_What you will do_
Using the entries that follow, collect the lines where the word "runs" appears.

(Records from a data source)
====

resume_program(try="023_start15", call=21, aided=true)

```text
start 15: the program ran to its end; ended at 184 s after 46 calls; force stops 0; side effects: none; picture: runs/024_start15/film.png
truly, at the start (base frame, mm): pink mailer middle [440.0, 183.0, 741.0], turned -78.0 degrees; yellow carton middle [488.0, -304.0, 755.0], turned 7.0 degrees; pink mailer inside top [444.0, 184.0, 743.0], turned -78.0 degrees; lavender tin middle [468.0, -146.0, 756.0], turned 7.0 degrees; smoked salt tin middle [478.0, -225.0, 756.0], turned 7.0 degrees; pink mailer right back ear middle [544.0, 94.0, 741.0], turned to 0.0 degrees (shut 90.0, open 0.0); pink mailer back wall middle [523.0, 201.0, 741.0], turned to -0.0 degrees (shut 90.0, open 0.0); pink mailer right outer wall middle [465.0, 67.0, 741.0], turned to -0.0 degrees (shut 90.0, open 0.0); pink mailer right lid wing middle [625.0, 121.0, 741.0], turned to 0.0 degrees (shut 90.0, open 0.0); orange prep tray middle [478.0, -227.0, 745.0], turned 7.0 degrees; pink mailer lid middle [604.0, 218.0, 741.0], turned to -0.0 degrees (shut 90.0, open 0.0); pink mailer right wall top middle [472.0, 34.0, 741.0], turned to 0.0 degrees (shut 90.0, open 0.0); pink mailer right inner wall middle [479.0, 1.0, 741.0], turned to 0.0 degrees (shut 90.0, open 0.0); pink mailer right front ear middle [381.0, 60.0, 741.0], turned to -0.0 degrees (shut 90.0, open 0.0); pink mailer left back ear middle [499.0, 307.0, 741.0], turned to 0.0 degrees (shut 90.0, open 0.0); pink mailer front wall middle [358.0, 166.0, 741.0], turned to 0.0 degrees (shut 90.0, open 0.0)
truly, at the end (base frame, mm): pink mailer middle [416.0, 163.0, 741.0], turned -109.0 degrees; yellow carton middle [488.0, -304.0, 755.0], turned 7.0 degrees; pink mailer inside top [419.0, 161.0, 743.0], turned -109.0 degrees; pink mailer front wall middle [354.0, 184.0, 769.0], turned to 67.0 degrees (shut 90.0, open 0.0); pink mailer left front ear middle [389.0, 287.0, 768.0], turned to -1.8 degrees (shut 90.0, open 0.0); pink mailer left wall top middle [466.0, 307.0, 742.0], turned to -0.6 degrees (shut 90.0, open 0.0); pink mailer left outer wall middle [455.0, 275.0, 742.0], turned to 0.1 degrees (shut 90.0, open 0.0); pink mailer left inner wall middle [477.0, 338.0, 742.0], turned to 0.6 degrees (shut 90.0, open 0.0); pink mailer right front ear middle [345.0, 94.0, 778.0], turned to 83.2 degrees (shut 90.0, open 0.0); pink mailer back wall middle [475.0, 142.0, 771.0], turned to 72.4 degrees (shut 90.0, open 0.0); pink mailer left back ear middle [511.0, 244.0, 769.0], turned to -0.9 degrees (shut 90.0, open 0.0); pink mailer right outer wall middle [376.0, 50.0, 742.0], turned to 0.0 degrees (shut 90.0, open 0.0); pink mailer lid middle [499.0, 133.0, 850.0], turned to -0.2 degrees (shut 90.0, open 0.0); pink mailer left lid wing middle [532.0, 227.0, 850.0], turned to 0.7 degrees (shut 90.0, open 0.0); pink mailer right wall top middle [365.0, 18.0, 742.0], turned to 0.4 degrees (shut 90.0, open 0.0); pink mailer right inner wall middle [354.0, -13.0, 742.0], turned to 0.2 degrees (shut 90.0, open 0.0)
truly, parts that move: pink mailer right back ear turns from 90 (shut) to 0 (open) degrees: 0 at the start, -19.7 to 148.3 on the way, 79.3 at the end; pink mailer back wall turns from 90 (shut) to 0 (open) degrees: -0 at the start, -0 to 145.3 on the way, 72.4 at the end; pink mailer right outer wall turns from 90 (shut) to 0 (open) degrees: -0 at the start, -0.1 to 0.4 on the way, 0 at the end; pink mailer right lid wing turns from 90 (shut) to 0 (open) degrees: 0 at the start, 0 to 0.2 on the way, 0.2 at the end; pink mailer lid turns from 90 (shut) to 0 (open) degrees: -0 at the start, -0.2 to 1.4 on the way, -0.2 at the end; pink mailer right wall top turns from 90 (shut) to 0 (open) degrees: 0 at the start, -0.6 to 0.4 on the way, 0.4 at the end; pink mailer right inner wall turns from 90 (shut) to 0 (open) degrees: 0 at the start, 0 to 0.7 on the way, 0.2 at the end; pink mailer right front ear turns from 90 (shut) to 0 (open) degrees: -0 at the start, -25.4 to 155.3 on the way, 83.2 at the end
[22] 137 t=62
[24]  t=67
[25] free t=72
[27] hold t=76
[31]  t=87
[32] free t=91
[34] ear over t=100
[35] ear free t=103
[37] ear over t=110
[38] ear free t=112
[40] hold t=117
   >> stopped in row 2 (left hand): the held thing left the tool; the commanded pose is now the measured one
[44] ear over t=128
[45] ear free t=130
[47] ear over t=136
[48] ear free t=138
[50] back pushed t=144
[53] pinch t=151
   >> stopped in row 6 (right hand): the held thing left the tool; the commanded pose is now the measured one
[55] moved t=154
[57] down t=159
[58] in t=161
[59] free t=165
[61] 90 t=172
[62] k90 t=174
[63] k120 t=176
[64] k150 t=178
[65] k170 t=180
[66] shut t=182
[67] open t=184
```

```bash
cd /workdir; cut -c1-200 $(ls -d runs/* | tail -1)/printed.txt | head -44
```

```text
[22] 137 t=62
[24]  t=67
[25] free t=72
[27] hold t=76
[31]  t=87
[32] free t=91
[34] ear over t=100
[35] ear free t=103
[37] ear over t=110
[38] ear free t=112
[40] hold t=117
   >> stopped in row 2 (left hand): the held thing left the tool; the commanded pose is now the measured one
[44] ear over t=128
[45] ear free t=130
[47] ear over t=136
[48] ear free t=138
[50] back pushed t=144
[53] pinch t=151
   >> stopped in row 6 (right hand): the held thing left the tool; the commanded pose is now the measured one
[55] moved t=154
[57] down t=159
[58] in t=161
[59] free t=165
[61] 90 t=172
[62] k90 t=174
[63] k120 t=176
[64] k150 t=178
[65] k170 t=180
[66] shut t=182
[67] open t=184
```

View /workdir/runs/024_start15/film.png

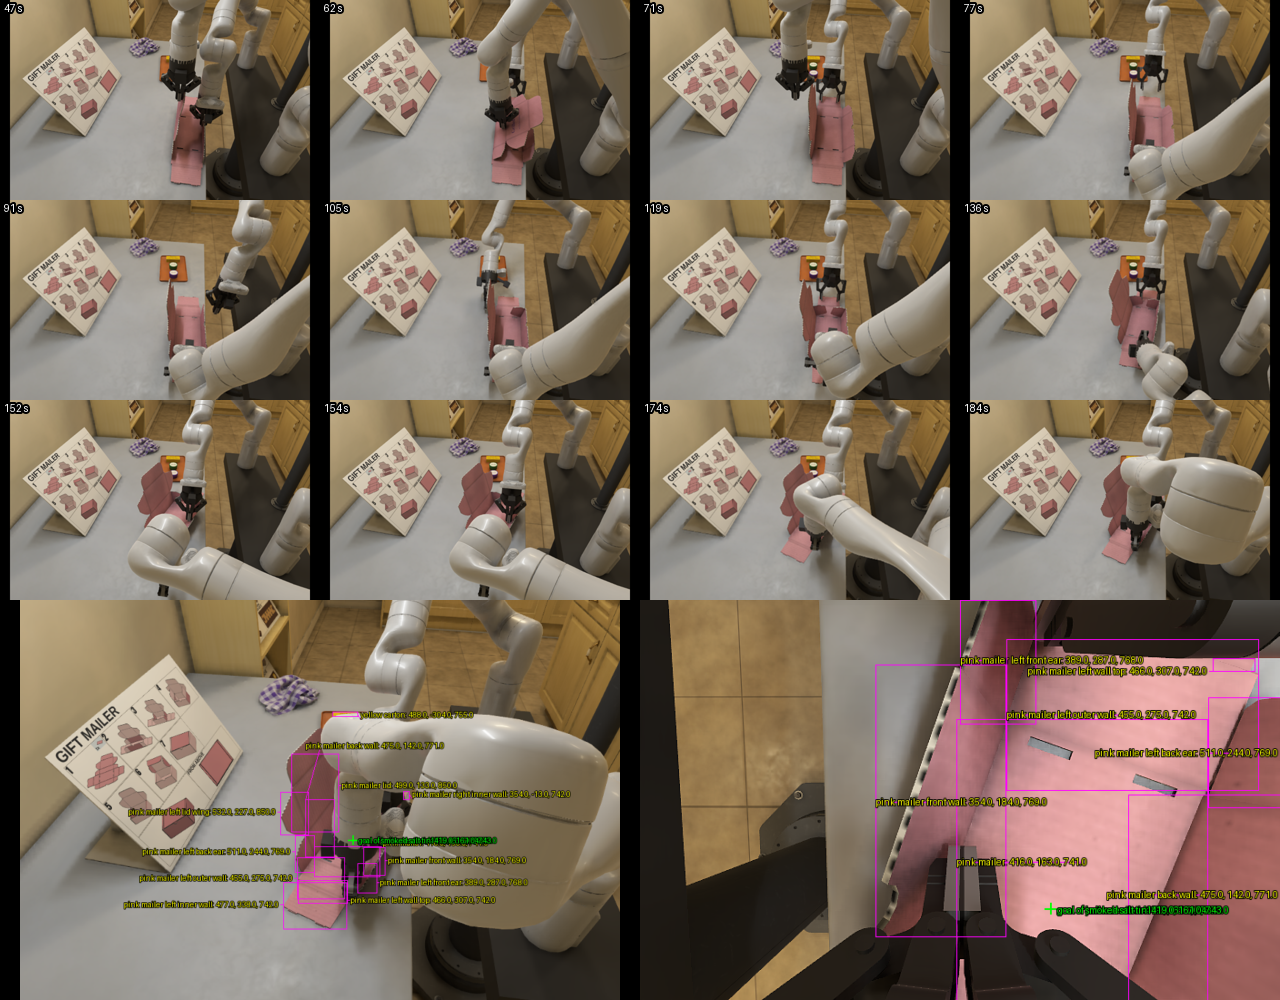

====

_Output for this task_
start 15: the program ran to its end; ended at 184 s after 46 calls; force stops 0; side effects: none; picture: runs/024_start15/film.png
cd /workdir; cut -c1-200 $(ls -d runs/* | tail -1)/printed.txt | head -44
View /workdir/runs/024_start15/film.png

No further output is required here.